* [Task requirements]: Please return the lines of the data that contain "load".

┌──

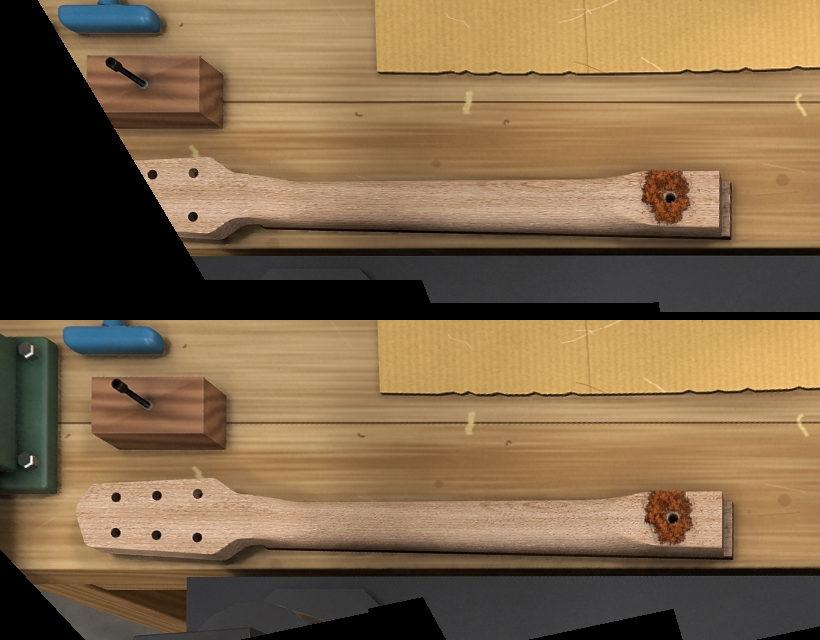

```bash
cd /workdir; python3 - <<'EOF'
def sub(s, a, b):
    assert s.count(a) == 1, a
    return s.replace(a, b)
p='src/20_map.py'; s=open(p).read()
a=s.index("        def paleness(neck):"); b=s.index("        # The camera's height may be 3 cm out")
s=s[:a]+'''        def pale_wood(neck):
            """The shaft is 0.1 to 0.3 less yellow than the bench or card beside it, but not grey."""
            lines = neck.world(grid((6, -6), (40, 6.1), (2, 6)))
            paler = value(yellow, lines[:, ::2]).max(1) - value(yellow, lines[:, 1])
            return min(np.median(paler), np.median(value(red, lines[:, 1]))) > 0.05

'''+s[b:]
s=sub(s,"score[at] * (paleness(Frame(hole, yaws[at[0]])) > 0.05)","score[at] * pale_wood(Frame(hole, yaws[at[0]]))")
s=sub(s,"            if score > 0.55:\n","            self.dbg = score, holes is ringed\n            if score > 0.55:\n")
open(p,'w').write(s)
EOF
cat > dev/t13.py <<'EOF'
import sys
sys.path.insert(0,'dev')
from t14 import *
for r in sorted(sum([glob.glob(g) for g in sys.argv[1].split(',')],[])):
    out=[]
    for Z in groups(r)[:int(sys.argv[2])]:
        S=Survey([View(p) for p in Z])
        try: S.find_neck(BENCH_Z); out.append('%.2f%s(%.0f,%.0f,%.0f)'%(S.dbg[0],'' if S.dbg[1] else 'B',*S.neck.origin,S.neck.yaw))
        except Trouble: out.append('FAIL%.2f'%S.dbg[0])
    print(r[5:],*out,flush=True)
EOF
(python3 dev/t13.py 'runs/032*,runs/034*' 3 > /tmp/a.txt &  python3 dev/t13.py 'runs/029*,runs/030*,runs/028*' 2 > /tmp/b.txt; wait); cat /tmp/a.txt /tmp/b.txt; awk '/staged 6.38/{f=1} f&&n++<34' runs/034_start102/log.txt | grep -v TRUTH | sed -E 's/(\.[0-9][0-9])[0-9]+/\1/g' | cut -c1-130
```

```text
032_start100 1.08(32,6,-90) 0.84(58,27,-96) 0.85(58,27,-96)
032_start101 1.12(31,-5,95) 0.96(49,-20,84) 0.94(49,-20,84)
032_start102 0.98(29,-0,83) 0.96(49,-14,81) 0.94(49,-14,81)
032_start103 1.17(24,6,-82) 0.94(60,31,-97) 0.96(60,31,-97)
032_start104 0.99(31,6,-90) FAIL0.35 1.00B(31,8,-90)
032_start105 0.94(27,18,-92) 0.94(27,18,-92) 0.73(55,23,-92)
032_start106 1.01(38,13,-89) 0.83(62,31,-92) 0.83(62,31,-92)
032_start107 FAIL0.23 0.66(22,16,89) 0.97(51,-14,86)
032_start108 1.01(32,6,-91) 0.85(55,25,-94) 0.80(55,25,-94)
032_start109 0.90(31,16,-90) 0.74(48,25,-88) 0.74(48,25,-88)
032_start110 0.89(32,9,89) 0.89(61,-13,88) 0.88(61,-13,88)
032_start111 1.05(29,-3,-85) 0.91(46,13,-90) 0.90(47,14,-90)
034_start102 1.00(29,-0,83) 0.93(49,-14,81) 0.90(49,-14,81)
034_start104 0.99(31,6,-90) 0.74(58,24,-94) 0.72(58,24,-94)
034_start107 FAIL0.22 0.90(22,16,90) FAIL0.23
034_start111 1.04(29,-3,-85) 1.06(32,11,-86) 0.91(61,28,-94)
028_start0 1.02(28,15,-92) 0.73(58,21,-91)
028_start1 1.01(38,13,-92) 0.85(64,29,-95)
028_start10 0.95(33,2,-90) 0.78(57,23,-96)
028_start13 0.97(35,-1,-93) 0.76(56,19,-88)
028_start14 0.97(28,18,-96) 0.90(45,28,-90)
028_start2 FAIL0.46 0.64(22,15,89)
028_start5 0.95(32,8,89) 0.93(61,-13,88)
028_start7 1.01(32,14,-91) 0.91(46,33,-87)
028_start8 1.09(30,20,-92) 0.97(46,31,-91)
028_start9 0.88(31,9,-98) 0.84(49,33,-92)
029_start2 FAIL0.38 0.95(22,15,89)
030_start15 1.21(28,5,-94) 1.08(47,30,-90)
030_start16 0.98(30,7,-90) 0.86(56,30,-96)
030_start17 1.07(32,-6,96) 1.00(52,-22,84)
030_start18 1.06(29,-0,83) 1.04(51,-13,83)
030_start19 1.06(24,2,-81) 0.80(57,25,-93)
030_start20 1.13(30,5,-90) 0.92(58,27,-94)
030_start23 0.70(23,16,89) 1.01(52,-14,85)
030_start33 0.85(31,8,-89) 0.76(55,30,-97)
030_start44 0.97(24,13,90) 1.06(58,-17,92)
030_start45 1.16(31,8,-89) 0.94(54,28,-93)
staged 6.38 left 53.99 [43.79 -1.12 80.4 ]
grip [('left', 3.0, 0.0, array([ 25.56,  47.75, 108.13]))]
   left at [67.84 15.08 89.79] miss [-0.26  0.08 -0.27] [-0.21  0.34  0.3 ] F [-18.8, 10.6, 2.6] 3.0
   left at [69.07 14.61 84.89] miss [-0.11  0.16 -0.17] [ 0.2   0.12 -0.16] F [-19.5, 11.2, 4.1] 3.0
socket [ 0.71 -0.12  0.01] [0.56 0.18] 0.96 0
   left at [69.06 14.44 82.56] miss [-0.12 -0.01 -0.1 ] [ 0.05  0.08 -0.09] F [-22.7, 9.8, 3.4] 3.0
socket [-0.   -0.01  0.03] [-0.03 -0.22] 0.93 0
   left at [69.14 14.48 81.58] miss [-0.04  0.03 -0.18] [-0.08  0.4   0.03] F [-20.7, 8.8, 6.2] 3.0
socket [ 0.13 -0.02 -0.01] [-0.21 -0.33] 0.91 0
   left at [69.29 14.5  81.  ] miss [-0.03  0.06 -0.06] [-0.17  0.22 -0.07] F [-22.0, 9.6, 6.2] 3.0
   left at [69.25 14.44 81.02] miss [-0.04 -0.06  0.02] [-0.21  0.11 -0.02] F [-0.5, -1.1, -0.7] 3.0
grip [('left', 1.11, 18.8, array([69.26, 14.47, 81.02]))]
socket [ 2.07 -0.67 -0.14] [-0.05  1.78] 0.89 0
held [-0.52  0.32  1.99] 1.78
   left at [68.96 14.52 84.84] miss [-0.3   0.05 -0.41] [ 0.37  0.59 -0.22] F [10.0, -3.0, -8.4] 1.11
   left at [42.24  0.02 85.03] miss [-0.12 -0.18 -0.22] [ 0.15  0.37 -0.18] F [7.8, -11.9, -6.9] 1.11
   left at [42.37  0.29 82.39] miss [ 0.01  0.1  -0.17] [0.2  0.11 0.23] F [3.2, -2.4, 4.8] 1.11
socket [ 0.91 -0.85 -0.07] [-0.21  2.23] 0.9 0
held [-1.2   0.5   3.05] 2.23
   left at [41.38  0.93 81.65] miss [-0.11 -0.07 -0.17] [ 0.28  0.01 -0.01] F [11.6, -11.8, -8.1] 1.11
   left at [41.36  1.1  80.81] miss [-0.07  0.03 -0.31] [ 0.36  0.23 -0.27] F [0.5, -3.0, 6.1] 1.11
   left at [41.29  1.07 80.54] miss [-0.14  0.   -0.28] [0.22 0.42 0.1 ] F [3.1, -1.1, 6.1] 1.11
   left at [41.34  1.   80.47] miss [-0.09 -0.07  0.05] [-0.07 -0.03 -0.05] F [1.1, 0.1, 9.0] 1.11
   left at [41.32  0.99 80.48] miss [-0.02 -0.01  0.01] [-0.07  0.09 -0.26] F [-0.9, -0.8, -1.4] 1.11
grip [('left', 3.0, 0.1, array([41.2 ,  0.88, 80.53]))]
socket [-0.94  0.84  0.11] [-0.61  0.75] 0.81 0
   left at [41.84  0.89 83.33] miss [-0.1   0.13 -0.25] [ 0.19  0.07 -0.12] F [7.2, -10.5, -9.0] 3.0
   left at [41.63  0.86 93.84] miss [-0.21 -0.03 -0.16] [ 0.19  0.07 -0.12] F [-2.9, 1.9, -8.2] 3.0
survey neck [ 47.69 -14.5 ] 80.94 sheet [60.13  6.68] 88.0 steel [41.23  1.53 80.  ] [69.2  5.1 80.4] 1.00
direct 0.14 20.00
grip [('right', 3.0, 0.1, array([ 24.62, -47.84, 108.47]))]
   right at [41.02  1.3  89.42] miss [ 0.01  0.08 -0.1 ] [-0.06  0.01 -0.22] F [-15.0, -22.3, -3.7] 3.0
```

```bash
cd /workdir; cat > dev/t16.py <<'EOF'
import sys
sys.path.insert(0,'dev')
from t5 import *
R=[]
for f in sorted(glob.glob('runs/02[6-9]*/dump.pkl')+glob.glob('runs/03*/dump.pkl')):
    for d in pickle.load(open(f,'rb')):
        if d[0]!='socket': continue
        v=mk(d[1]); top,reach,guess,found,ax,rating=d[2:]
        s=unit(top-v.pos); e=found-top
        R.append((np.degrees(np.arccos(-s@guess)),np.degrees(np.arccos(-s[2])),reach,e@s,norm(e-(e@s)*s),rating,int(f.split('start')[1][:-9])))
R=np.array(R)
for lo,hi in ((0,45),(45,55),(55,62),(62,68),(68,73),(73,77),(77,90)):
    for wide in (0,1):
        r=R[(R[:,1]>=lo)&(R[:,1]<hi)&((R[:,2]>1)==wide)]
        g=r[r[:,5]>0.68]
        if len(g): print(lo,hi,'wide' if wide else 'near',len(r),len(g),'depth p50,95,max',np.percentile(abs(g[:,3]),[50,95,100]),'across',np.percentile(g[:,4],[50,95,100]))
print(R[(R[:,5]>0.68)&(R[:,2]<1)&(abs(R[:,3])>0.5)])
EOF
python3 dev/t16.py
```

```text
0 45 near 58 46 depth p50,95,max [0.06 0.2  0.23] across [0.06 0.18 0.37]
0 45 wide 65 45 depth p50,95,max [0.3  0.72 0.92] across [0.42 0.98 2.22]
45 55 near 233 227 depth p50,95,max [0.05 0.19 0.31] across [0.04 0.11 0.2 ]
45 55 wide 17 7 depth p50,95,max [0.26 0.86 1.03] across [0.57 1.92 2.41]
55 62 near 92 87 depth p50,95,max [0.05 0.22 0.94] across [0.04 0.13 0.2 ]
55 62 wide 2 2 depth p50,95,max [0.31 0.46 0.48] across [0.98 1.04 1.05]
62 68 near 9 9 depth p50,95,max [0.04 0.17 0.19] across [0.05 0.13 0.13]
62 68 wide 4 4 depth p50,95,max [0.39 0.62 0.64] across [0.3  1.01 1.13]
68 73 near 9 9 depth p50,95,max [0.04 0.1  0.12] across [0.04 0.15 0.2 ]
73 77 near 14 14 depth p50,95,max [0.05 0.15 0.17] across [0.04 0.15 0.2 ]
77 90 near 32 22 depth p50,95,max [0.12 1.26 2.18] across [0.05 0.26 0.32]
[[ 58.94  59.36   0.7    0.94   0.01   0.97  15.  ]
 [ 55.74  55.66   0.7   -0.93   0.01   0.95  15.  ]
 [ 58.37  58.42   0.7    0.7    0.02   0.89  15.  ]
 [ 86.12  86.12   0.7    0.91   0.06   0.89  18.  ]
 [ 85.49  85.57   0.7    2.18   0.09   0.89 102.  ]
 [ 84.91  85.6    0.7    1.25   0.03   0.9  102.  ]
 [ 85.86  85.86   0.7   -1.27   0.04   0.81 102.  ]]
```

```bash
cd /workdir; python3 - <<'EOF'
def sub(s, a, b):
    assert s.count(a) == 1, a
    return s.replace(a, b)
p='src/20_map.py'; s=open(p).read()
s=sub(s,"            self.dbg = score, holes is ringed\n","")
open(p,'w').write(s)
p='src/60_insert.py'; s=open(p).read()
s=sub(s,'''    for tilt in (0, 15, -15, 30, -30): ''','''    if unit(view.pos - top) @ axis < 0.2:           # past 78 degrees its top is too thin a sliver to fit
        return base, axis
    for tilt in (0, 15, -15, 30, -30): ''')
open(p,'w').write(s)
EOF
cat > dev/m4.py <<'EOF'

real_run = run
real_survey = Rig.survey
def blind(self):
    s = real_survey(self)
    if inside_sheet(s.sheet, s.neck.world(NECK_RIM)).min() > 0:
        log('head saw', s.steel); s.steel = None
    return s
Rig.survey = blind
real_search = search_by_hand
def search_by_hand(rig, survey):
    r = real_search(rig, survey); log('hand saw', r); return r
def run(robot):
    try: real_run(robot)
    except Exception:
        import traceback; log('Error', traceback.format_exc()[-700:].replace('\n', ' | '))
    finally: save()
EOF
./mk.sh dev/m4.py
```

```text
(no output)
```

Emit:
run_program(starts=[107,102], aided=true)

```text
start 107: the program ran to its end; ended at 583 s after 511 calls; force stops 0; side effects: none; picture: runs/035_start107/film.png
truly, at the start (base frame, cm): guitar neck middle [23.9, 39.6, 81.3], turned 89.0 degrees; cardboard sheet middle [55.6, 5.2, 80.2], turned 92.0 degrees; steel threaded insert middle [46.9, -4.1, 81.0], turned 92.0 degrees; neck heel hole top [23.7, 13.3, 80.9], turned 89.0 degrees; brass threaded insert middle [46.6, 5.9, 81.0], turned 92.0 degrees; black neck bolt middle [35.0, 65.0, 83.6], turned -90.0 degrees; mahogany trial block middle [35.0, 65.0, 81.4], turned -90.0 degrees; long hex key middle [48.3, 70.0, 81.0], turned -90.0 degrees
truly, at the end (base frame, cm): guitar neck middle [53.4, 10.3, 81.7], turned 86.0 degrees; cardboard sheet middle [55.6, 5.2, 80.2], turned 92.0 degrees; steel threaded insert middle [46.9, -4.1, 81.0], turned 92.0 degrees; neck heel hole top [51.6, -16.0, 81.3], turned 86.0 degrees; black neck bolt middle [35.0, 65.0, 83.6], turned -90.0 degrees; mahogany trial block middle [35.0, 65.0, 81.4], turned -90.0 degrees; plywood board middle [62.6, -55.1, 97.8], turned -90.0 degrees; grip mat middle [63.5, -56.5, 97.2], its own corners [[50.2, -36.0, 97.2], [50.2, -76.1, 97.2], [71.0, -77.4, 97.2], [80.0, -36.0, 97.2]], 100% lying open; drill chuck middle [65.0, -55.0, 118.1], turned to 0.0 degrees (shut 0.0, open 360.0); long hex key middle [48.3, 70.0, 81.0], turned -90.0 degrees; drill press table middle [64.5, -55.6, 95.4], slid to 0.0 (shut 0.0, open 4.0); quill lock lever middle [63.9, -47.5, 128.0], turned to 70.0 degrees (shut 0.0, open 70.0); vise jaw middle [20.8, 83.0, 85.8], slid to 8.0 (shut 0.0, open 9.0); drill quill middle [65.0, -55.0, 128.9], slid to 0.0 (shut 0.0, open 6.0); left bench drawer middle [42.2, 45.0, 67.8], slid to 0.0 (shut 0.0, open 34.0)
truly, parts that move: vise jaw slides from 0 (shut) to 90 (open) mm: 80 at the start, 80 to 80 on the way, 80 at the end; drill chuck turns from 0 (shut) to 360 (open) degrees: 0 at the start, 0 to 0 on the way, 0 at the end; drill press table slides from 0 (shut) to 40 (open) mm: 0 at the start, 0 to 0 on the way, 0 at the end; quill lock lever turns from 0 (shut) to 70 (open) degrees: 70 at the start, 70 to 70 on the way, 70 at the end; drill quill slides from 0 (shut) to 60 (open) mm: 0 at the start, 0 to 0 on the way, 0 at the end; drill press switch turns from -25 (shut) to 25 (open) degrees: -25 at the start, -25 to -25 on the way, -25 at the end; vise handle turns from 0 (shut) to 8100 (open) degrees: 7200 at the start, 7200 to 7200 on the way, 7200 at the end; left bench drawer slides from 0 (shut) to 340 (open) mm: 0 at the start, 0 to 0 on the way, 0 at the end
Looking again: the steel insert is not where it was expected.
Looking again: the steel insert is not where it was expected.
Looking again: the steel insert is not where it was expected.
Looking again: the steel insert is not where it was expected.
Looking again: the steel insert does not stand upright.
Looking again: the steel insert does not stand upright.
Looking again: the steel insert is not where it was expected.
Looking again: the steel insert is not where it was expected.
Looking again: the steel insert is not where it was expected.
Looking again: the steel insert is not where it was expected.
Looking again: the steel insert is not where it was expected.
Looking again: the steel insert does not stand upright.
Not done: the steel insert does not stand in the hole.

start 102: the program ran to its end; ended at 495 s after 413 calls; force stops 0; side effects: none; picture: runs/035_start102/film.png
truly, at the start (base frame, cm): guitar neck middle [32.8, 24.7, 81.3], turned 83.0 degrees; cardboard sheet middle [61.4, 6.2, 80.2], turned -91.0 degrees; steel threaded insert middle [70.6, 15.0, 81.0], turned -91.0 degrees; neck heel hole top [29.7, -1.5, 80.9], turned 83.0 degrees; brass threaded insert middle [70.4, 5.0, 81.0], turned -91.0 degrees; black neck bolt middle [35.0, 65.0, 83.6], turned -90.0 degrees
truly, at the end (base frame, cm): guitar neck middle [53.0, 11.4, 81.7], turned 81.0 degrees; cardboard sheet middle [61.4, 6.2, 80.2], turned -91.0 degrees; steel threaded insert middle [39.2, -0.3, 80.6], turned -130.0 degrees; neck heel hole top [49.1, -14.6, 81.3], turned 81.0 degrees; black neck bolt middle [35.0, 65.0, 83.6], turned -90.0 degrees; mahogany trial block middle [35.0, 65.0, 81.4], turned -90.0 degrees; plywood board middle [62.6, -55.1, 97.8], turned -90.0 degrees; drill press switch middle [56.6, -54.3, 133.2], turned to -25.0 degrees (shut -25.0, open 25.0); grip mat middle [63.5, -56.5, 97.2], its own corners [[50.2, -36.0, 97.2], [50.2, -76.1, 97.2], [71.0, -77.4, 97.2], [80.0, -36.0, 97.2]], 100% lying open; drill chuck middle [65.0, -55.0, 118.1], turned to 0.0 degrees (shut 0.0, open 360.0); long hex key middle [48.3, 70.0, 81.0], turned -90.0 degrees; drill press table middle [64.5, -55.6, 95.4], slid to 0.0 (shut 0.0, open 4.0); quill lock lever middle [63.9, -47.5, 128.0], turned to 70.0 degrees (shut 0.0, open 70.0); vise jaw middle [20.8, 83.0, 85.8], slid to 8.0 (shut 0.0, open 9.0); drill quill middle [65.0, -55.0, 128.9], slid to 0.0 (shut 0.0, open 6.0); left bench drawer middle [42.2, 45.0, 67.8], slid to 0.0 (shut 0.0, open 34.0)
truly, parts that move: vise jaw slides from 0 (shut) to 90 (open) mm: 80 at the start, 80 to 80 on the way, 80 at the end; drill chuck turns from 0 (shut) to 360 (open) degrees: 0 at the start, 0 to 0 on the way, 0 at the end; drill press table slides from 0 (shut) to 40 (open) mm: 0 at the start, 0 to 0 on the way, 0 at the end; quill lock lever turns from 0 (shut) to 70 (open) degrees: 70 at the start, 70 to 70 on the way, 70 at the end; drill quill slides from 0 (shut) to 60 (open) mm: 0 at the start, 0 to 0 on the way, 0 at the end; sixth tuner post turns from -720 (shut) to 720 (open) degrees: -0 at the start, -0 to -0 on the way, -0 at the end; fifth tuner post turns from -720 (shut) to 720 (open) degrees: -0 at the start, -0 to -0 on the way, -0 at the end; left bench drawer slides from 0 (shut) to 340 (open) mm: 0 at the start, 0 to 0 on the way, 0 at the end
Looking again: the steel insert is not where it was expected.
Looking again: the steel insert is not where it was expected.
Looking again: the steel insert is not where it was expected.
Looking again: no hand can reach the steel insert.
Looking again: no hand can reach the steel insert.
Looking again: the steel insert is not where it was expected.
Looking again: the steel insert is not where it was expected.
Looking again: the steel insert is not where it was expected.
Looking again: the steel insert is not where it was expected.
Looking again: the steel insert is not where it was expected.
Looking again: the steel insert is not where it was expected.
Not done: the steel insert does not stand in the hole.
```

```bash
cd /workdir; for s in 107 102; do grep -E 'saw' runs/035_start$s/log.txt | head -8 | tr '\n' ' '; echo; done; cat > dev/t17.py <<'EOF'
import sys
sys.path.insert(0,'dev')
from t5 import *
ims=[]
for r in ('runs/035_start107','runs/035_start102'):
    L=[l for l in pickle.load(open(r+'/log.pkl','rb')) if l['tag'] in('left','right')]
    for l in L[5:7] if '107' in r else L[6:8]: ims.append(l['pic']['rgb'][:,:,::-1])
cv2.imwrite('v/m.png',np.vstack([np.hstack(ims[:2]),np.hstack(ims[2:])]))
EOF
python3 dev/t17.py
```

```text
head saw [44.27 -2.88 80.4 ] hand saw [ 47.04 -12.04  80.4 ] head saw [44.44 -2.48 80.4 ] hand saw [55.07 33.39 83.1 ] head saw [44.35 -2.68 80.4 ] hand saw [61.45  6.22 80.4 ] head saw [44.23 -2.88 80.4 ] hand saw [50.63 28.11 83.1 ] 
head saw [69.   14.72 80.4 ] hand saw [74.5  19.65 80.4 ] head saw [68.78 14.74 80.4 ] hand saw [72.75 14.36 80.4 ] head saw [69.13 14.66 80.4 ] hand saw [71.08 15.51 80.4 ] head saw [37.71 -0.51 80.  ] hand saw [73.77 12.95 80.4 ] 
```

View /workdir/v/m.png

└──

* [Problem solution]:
    for d in pickle.load(open(f,'rb')):
    L=[l for l in pickle.load(open(r+'/log.pkl','rb')) if l['tag'] in('left','right')]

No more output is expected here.